September 3, 2008 by Scott Rosenberg 11 Comments

The problem with too many journalists — and especially those journalists inside the Beltway — is this: they do not write what they’re thinking. The reporters do not tell us what they know. The columnists and analysts do not tell us what they believe. Their resulting work is boring, uninformative, and manipulative.

Today at the Republican convention, Peggy Noonan, a former speechwriter for the first President Bush who now writes a column for the Wall Street Journal, got caught by a mike that I guess she thought wasn’t on. She was talking with Republican strategist and former McCain associate Mike Murphy. Here’s Salon’s transcription of the exchange:

Apparently referring to some of McCain’s current advisors, Murphy then says, “These guys, this is all like how you win a Texas race — you know, just run it up. And it’s not gonna work.”

Noonan can then be heard agreeing with Murphy, saying, “It’s over.” A little later, Noonan responds to a question about whether Palin was the most qualified woman McCain could have chosen. “The most qualified?
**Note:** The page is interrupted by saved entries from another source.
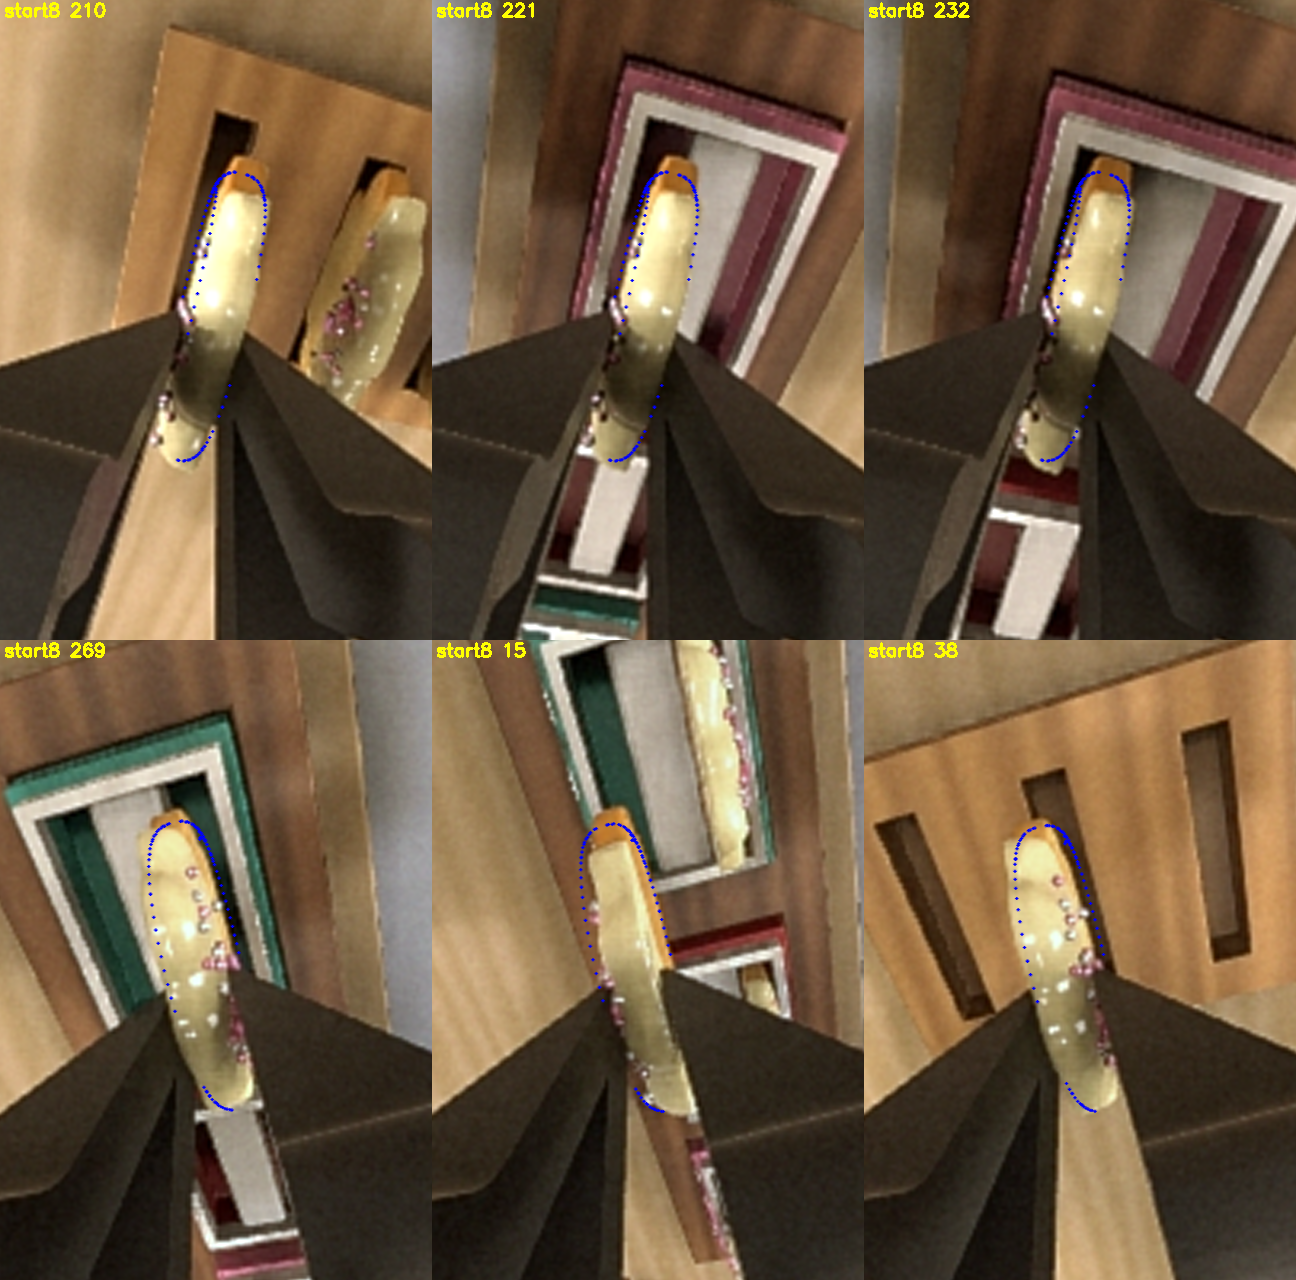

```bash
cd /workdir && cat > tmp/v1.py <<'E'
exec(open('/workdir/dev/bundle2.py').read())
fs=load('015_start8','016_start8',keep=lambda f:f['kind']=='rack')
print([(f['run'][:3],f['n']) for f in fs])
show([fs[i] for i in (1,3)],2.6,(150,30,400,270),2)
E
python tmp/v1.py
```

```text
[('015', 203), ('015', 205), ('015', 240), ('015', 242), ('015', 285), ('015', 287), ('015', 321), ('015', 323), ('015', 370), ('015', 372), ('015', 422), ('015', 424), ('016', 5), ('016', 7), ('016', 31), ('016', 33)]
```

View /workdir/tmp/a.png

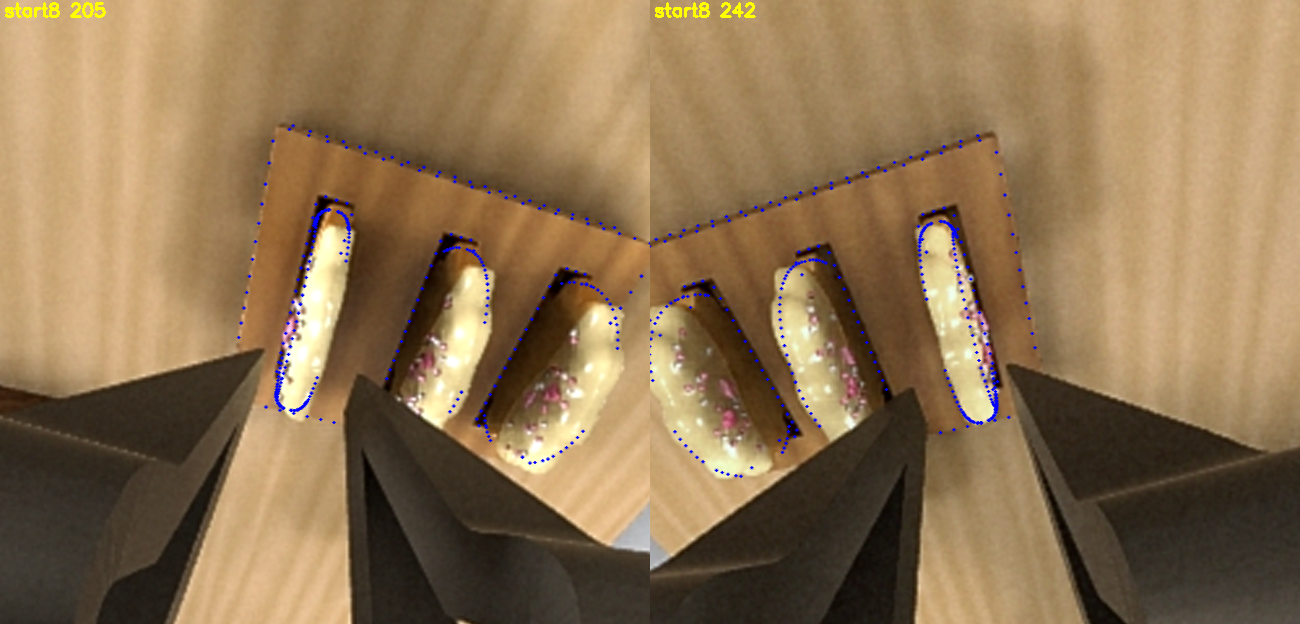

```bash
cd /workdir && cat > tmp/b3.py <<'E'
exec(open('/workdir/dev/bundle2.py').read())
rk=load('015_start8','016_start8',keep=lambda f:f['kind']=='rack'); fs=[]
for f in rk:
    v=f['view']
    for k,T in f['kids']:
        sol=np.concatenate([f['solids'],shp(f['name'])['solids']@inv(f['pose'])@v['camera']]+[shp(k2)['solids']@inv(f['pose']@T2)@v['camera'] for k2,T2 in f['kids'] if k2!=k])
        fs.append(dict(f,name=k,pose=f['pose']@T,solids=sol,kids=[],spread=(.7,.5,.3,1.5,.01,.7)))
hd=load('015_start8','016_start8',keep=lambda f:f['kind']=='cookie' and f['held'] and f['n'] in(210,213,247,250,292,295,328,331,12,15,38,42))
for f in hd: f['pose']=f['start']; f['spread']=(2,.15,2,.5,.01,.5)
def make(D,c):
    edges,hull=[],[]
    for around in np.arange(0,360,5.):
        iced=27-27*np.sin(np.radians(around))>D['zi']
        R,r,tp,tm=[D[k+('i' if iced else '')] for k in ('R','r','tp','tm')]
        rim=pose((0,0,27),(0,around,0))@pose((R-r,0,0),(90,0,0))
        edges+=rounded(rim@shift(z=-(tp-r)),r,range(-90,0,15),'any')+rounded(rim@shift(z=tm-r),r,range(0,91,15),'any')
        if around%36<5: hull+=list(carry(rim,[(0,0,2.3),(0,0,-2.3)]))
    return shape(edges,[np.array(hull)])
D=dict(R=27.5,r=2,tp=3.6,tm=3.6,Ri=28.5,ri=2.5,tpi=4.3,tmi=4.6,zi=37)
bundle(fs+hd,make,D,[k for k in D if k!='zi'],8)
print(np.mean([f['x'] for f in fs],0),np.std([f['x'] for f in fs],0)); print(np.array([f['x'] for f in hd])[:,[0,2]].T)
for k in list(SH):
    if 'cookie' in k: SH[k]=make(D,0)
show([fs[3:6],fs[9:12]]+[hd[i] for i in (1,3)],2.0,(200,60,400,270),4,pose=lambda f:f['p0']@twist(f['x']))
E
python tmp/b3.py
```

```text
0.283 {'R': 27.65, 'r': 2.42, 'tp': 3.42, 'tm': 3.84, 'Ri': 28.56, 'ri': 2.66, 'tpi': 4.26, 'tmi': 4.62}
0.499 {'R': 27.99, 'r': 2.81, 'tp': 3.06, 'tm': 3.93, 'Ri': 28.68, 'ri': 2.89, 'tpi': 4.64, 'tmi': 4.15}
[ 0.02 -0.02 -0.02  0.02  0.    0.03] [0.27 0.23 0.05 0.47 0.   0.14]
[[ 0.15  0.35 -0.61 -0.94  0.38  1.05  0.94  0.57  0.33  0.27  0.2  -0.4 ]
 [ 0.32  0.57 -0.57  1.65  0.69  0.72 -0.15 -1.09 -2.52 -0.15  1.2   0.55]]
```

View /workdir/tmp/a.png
No,” Noonan responds. “I think they went for this, excuse me, political bullshit about narratives … Every time Republicans do that, because that’s not where they live and it’s not what they’re good at, they blow it.”

(You can watch the video and read a full transcript over at TPM.)

Now, if Peggy Noonan wrote a column every week that was as honest with her readers as she is here, with her colleagues, when she thinks the microphone is off, I would read it religiously. She’s part of a world that I don’t inhabit. But now I have a bright picture of the fact that she’s not writing what she knows and believes.

I know columnists are people; they have relationships to protect; they want insiders to keep talking to them. Still: virtually every journalist in DC could go a lot farther down the road of writing what they know and think. Doing so would probably earn them more respect, and more readers, and the sources and players would end up talking to them anyway.

We went through this five years ago when Laurie Garrett, a talented reporter, sent an email to her friends from Davos telling them about the big conference there in blunt, unvarnished and informative terms. Then she freaked out because this report — in which she was doing exactly what she ought to have been doing in her role as a journalist — became public and embarrassed her.

Here is some of what Noonan published today in the Journal about Palin:

Gut: The Sarah Palin choice is really going to work, or really not going to work. It’s not going to be a little successful or a little not; it’s not going to be a wash. She is either going to be magic or one of history’s accidents. She is either going to be brilliant and groundbreaking, or will soon be the target of unattributed quotes by bitter staffers shifting blame in all the Making of the President 2008 books. Of which there should be plenty, as we’ve never had a year like this, with the fabulous freak of a campaign.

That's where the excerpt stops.